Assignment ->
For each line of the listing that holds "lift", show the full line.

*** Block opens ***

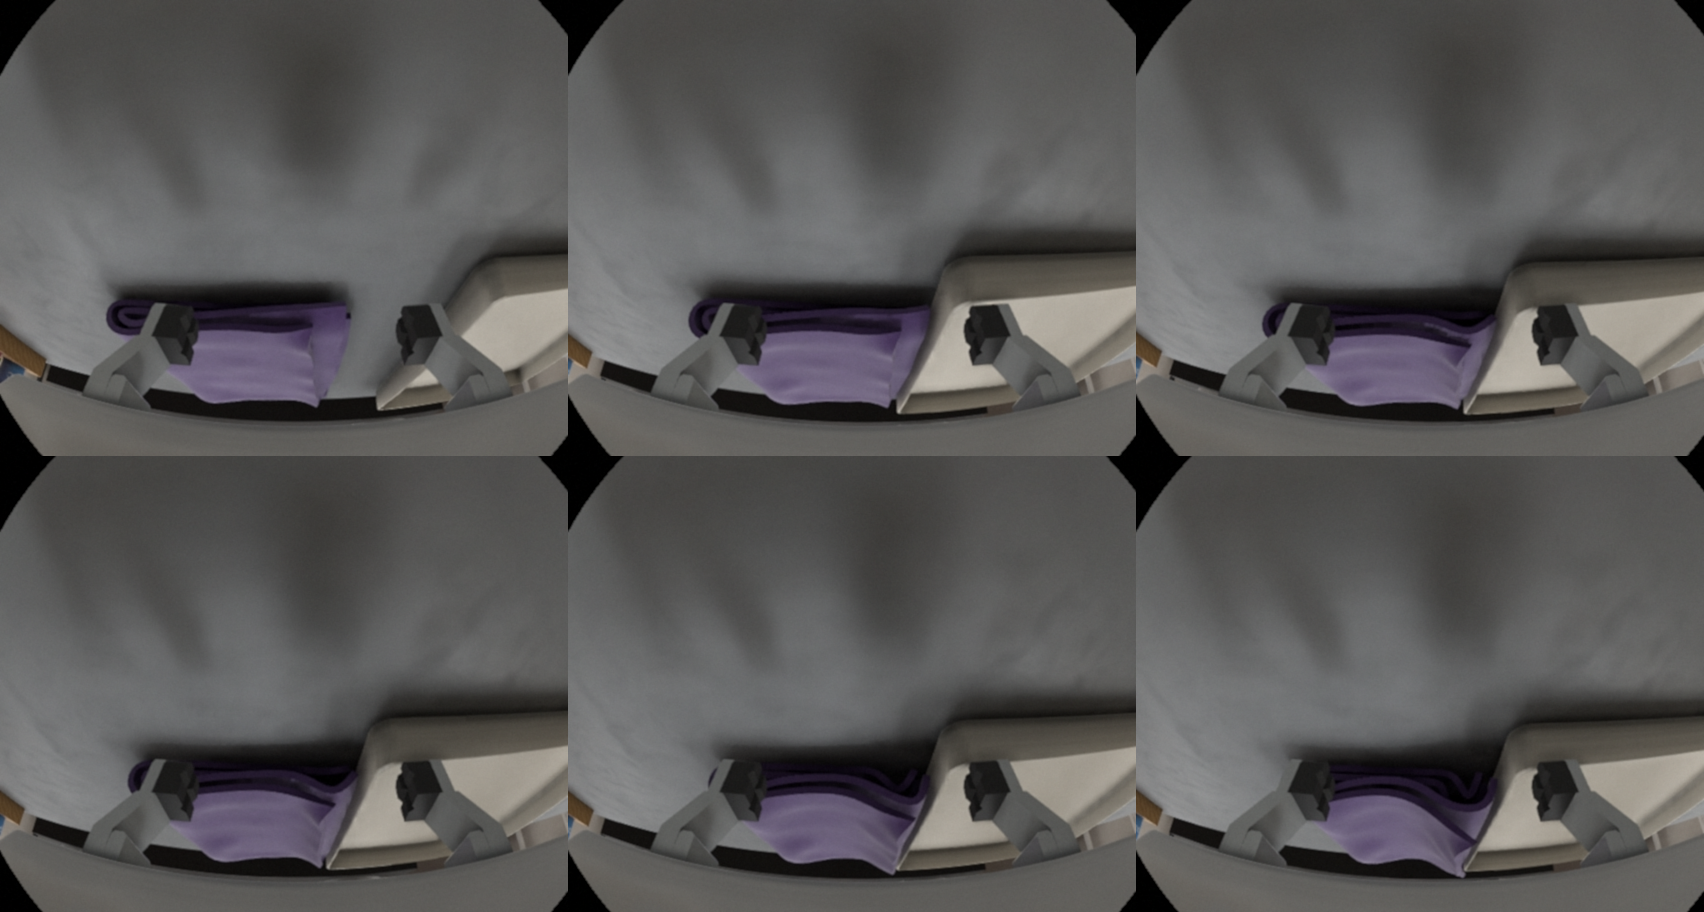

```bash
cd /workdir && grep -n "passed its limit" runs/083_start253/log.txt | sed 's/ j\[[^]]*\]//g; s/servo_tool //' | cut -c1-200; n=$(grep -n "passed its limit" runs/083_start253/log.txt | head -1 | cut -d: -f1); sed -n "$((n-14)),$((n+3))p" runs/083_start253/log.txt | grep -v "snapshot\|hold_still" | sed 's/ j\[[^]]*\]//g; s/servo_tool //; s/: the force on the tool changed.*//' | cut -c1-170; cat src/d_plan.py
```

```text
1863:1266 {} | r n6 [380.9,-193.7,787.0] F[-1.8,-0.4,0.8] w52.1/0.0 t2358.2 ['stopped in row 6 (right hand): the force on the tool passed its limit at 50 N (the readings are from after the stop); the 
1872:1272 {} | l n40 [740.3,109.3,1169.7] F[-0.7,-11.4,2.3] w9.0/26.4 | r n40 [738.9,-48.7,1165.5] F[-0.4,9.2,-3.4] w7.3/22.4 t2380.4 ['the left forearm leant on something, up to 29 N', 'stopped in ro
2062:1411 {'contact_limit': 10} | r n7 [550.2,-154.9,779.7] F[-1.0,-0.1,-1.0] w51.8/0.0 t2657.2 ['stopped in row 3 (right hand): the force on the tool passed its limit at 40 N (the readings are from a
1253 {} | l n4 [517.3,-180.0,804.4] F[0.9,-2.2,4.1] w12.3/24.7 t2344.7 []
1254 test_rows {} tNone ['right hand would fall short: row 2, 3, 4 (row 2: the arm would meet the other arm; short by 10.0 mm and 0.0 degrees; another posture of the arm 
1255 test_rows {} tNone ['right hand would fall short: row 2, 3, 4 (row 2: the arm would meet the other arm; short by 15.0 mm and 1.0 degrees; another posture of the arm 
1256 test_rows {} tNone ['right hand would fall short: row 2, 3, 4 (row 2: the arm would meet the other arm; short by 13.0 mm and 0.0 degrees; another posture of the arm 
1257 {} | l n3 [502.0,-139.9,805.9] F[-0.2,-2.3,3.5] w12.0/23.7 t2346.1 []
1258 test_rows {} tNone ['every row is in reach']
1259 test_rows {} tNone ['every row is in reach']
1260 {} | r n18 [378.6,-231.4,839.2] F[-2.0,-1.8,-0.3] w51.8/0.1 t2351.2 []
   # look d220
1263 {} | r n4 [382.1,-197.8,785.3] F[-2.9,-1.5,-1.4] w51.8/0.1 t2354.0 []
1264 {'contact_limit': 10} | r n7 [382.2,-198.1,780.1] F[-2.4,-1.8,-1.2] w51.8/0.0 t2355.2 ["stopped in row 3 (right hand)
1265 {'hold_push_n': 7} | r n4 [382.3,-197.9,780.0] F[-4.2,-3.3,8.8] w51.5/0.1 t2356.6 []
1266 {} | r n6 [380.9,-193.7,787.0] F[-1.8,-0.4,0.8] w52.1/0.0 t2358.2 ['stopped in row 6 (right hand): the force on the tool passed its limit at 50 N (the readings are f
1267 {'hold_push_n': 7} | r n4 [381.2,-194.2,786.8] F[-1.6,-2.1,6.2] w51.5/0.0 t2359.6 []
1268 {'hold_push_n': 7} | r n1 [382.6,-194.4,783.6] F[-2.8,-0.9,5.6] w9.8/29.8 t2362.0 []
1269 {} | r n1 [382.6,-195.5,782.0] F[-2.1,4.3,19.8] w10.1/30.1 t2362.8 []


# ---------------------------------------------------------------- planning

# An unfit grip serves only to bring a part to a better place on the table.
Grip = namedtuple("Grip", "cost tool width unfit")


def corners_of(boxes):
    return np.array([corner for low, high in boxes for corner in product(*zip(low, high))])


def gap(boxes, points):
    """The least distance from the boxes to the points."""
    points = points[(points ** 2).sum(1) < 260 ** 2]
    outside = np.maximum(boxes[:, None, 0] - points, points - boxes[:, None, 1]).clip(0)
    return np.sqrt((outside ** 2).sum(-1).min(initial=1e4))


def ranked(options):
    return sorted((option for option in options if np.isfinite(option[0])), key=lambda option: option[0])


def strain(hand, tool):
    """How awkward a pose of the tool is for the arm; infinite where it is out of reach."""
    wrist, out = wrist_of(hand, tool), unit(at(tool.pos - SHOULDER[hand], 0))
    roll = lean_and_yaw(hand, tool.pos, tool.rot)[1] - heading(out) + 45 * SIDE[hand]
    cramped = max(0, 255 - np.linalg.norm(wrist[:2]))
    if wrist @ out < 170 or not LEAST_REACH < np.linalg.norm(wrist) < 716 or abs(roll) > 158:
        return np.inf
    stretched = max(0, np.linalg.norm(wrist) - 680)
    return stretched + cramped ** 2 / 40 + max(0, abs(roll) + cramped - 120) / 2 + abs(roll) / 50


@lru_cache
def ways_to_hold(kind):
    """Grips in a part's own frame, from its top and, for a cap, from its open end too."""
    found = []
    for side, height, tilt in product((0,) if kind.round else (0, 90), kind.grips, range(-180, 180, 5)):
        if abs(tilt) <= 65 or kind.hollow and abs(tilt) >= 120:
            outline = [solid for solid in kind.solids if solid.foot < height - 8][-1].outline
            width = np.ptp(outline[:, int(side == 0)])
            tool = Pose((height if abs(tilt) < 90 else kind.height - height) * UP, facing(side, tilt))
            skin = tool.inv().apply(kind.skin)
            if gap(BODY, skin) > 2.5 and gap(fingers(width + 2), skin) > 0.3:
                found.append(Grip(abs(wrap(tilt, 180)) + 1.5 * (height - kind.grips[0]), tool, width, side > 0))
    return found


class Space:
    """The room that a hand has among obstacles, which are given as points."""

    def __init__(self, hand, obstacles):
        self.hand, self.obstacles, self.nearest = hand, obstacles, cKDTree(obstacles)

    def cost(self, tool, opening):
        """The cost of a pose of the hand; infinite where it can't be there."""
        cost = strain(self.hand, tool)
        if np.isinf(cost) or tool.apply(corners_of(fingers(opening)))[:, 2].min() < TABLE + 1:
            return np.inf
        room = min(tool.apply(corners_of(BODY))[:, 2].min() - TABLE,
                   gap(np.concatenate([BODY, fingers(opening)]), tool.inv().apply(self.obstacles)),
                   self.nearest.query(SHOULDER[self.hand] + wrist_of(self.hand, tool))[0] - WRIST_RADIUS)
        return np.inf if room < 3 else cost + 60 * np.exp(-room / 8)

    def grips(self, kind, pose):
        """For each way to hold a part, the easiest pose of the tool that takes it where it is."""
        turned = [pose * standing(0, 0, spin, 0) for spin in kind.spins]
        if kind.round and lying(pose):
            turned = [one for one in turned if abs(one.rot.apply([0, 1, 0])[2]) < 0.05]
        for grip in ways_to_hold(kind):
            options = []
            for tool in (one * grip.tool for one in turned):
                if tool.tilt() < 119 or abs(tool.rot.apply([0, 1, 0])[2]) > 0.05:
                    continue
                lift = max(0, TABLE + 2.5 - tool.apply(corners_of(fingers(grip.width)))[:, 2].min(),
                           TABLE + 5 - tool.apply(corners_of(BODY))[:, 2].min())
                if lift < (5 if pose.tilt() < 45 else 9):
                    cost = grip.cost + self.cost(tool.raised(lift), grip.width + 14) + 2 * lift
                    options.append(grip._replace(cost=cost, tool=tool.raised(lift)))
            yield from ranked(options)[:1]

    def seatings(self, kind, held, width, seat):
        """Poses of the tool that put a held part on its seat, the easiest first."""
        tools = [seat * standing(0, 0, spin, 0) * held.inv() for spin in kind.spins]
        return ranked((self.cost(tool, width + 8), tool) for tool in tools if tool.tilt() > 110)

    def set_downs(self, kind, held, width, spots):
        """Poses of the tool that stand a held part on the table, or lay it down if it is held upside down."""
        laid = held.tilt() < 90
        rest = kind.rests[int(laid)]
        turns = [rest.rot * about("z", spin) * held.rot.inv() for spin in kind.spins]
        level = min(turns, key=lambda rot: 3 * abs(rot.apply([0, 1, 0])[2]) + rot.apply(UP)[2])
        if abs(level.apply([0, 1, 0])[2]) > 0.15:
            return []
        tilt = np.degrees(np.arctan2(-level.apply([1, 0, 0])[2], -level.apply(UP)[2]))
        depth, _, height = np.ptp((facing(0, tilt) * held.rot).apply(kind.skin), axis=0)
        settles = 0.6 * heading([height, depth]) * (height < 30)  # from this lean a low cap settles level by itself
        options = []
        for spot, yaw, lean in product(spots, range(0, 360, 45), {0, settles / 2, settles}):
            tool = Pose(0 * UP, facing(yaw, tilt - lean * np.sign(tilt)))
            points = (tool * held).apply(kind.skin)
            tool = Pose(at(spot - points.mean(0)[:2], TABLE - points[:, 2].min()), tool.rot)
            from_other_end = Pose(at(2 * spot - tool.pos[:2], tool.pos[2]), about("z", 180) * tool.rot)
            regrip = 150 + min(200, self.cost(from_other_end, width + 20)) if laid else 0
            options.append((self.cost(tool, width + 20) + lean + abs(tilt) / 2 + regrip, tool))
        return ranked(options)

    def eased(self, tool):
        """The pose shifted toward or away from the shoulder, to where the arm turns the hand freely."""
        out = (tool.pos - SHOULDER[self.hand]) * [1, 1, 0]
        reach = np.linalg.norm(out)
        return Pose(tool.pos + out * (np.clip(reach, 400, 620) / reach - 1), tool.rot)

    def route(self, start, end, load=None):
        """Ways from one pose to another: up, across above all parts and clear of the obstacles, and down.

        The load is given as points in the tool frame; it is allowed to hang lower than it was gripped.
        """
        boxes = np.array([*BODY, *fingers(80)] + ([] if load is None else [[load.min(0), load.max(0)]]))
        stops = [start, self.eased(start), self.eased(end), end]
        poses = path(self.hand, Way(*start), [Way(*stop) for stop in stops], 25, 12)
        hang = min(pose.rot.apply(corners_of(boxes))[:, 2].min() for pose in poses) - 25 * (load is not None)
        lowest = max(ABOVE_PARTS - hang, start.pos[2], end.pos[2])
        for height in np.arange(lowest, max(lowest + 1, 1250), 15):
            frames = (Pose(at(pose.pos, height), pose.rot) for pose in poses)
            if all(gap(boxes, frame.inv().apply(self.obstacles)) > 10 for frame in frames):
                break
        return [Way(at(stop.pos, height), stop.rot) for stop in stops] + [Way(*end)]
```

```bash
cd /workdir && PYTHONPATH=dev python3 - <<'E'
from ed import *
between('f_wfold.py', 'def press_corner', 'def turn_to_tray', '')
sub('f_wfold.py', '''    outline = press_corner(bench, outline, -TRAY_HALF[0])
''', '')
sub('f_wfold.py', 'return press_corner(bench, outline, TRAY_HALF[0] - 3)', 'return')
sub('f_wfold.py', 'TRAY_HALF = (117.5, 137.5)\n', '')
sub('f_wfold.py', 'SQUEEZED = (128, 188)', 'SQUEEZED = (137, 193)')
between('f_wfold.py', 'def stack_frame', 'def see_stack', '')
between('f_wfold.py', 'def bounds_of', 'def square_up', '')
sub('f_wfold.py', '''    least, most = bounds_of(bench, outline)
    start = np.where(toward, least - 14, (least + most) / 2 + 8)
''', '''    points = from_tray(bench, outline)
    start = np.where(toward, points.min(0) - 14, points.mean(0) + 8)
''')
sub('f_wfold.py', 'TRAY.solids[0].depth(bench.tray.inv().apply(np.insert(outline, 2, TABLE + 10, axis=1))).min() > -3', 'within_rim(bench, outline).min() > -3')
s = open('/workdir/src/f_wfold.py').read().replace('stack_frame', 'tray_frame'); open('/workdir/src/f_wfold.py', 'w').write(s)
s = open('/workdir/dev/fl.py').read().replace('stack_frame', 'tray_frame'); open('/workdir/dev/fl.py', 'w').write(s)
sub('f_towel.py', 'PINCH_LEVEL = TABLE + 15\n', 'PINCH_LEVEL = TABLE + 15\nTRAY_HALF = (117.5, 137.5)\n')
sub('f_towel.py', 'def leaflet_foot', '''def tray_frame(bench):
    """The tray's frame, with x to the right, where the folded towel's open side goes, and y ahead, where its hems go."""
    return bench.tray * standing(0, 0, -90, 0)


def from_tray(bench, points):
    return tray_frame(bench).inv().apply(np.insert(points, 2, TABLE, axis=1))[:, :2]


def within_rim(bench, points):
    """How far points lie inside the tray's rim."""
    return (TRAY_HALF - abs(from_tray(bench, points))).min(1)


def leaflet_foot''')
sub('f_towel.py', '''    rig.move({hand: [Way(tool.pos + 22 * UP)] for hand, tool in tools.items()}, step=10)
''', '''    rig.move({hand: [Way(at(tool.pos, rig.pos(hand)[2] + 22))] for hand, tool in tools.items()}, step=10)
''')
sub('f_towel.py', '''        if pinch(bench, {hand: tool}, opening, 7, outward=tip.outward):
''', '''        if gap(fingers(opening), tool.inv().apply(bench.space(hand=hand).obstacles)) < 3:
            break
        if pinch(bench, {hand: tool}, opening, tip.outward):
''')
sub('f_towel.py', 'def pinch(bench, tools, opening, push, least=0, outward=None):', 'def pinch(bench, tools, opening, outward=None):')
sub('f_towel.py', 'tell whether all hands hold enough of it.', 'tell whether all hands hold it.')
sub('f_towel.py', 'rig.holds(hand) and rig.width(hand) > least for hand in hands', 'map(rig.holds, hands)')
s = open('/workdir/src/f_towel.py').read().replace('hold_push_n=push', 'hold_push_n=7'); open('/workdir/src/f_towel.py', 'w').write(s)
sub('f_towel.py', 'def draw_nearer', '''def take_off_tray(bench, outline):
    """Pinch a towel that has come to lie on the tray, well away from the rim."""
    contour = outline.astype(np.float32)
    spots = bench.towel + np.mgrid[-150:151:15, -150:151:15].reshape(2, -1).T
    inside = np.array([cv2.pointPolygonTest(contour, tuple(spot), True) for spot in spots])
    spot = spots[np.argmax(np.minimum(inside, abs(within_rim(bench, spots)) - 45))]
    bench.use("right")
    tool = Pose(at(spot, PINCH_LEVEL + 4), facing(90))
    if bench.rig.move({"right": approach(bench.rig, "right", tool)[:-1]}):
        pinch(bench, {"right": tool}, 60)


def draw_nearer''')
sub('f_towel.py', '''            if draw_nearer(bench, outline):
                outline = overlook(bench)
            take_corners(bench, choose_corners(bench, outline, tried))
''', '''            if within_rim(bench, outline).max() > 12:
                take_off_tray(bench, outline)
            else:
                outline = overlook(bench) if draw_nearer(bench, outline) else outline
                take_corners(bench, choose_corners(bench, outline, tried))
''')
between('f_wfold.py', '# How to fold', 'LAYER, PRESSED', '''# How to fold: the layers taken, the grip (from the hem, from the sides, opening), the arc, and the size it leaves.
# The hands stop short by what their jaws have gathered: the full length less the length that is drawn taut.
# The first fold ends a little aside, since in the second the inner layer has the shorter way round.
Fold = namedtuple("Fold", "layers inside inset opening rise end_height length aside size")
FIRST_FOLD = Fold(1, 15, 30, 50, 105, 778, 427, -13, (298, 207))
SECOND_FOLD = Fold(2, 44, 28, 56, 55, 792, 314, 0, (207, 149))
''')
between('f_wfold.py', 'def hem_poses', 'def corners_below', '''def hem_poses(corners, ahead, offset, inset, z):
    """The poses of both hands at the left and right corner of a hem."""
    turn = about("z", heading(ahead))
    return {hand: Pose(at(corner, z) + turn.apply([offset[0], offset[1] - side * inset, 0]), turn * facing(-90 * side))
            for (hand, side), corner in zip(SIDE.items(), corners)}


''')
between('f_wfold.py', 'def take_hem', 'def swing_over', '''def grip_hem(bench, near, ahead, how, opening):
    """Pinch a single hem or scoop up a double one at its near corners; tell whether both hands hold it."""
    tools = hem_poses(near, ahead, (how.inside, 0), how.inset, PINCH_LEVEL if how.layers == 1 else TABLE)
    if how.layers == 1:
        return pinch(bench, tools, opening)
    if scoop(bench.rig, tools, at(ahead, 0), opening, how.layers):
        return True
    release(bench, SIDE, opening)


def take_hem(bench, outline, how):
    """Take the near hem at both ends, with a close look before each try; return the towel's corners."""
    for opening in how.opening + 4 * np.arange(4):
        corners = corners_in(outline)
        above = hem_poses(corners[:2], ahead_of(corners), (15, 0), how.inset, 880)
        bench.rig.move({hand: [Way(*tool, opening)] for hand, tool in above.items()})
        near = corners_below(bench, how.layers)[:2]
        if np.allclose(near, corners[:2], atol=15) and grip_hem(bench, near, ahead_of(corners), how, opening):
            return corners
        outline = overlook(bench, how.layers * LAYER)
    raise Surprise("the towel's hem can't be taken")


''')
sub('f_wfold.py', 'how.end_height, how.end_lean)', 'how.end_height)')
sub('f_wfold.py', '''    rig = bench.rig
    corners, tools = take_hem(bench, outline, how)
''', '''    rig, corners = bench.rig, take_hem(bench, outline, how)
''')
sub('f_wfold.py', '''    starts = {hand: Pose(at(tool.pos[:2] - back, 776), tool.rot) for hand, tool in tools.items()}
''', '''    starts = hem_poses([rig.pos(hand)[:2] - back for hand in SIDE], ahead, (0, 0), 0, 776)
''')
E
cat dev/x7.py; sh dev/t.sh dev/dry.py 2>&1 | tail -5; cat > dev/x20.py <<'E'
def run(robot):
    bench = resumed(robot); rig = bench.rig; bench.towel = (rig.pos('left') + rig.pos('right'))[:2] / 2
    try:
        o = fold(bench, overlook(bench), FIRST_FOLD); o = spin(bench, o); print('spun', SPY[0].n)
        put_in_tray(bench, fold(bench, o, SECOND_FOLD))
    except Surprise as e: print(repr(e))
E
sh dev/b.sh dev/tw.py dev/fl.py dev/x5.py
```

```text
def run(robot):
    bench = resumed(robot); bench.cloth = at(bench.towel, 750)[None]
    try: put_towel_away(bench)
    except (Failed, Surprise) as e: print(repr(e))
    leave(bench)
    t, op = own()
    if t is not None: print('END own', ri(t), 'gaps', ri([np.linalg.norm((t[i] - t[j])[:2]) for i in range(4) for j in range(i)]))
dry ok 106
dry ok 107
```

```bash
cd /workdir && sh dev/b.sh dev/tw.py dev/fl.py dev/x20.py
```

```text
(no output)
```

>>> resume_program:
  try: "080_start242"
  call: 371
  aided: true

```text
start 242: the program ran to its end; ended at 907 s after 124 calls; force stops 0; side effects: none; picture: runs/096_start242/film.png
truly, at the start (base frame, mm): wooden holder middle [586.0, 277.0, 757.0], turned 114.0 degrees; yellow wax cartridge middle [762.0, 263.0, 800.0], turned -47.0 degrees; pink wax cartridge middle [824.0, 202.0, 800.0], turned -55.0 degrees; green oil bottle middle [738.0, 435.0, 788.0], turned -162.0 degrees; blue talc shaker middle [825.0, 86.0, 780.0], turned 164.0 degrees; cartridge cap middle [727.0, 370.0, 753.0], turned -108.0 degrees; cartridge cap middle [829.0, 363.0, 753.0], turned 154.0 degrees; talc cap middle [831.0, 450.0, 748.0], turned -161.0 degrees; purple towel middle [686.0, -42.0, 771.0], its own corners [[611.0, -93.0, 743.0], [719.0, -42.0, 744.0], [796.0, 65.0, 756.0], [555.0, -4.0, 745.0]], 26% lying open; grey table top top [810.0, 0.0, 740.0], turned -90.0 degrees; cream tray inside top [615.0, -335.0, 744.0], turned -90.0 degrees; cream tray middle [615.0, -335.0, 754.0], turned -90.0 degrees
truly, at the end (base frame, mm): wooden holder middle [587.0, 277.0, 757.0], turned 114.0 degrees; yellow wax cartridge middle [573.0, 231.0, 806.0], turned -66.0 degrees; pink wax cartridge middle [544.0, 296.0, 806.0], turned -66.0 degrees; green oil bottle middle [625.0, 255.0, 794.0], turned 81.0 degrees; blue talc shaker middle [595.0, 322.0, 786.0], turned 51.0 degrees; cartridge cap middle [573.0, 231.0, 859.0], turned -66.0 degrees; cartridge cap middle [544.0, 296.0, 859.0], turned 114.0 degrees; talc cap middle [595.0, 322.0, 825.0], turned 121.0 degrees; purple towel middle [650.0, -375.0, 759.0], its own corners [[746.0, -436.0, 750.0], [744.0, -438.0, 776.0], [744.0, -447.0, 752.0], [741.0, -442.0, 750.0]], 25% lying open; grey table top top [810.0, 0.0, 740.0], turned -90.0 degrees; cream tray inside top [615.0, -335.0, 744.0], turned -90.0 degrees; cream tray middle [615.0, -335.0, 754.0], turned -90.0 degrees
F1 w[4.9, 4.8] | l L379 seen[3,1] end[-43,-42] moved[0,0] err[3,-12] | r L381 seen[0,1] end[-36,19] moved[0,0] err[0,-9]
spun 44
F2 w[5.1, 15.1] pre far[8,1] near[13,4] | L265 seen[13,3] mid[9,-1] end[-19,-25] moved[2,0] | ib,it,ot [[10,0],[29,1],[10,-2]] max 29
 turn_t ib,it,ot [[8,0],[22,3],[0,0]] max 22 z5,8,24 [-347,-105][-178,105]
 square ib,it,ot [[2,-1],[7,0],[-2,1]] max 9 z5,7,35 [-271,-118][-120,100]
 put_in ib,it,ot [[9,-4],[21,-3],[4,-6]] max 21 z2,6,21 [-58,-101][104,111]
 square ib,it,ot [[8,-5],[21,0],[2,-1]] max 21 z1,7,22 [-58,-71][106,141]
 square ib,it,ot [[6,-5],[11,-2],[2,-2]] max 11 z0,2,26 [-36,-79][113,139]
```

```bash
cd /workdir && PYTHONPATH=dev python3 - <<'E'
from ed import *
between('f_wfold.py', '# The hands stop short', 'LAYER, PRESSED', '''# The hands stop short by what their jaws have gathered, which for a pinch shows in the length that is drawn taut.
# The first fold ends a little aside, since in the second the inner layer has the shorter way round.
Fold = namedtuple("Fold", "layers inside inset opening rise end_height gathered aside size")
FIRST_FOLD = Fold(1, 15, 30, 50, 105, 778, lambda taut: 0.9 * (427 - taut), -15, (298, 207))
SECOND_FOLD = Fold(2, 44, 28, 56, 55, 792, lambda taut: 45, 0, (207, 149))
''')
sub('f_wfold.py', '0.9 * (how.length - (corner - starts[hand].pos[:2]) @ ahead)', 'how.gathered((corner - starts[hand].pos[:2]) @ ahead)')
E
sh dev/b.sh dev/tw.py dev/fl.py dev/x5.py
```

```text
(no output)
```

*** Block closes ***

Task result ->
                lift = max(0, TABLE + 2.5 - tool.apply(corners_of(fingers(grip.width)))[:, 2].min(),
                if lift < (5 if pose.tilt() < 45 else 9):
                    cost = grip.cost + self.cost(tool.raised(lift), grip.width + 14) + 2 * lift
                    options.append(grip._replace(cost=cost, tool=tool.raised(lift)))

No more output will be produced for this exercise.